Tathata kavramı bence Zen içerisinde en fazla dikkat çeken kavramlardan biri. Aslında tanımı gereği tathata bir kavram değil gerçektir. Gerçek böylesiliği ile olanı görebilmek kapısız kapıyı hissedebilmek için fark edebilmek için gözümüzün önünde.
Renk, renk, biçim biçim, çeşit çeşitlilik görünümü ardında evrenin gerçek böylesiliği yatıyor.

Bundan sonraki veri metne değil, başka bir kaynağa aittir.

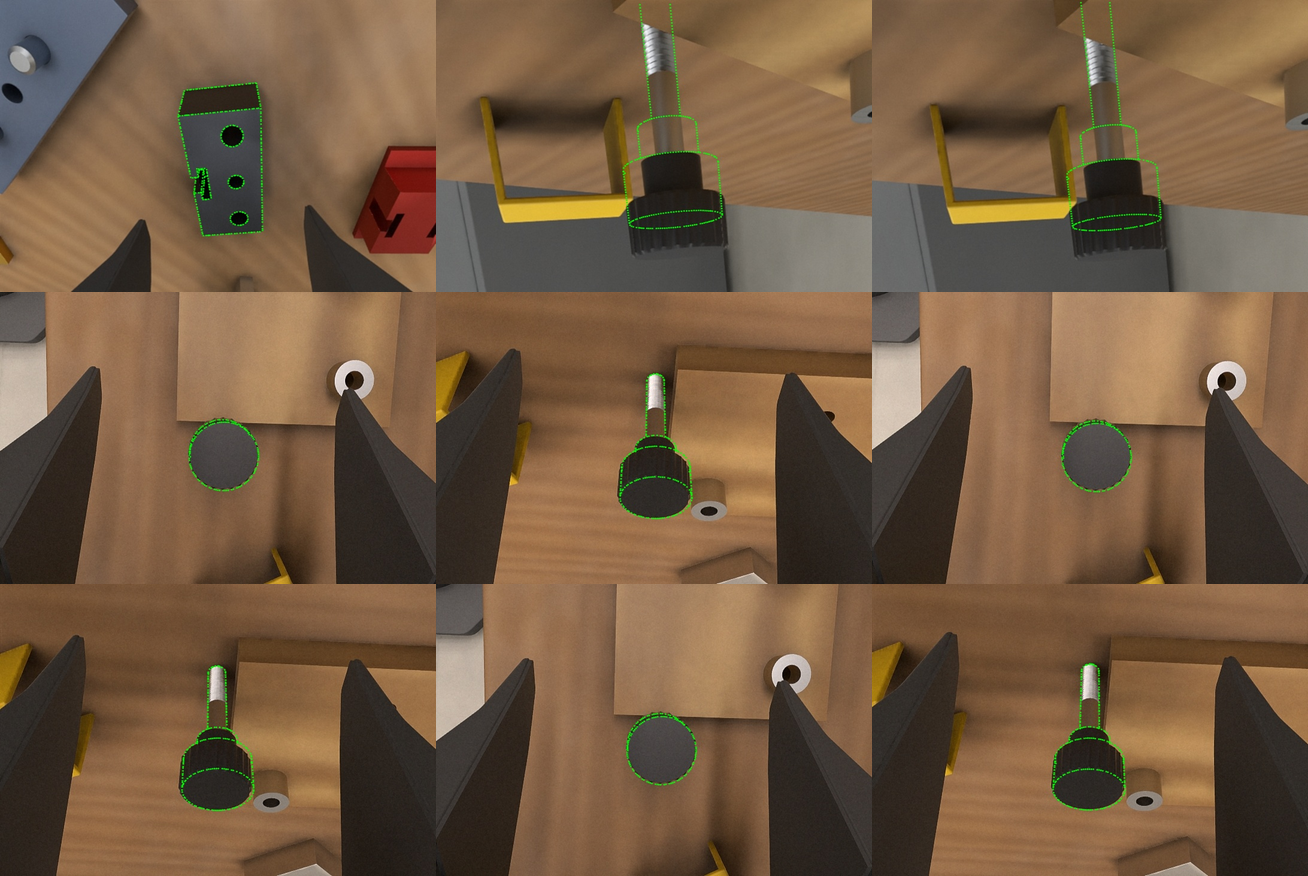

Ancak zihinsel koşullanmalarımız onu gerçek böylesiliğiyle görmemize engel oluyor. Bağımsız olmaktan iç özgürlüğü kazanmaktan bahsedilen bir anlamda maya yanılgısından zihni kurtarıp, evreni gerçek böylesiliği ile görebilmek.
Budizm’in bütün özü Buda’nın aydınlanmadıkça kalkmamaya ant içtiği Gaya’dak Hintinciri ağacının altından tam ve aşılmaz aydınlanmaya (anuttara samyak sambodhi) ulaştıktan sonra kalkmış olmasında yatıyor. Gautama yedi yıl yoga’yla, çileyle, meditasyon’la insanın maya’ya bağlılığının nedenlerini bulmaya çalışıp yaşama, dünyalık işlere bağımlılığın insanı sürüklediği doğum ölüm döngüsünden (samsara) nasıl çıkabileceğini araştırdıktan sonra bütün bu sorularına bir cevap bulmadan kalkmamak üzere oturduğu ağacın altında sabah yıldızının ilk ışınları zihninde bütünüyle bir saydamlık yaratıp anlayışını açana kadar oturdu ve orada tam ve aşılmaz aydınlanmaya ulaştı. Maya’nın arkasında yatan evrenin gerçek böylesiliğini (tathata) gördü ve doğum ölüm döngüsünden (samsara) kendin kur
Nirvana’yı aramak zaten hiç bir zaman kaybetmemiş olduğumuz bir şeyi, nirvana sanki başka bir yerdeymişçesine aramak olur. Nirvana’ya götüren bir yol varsa o da kendi içimizi benlikten temizlemektir. Benlik yok edilince bencillik de kalmayacak ortada. Dünyayı gerçek böylesiliğiyle (tathata) görmememiz için bir neden de kalmayacak. Çünkü her algıladığımız şeyi benlik, bencillik merceğinden geçiriyoruz. Bu mercek de algıladığımız her şeyi saptırıp, çarpıtıp yamultuyor. Gerçek yerine onun bozulmuş, çarpıtılmış bir imgesini görebiliyoruz.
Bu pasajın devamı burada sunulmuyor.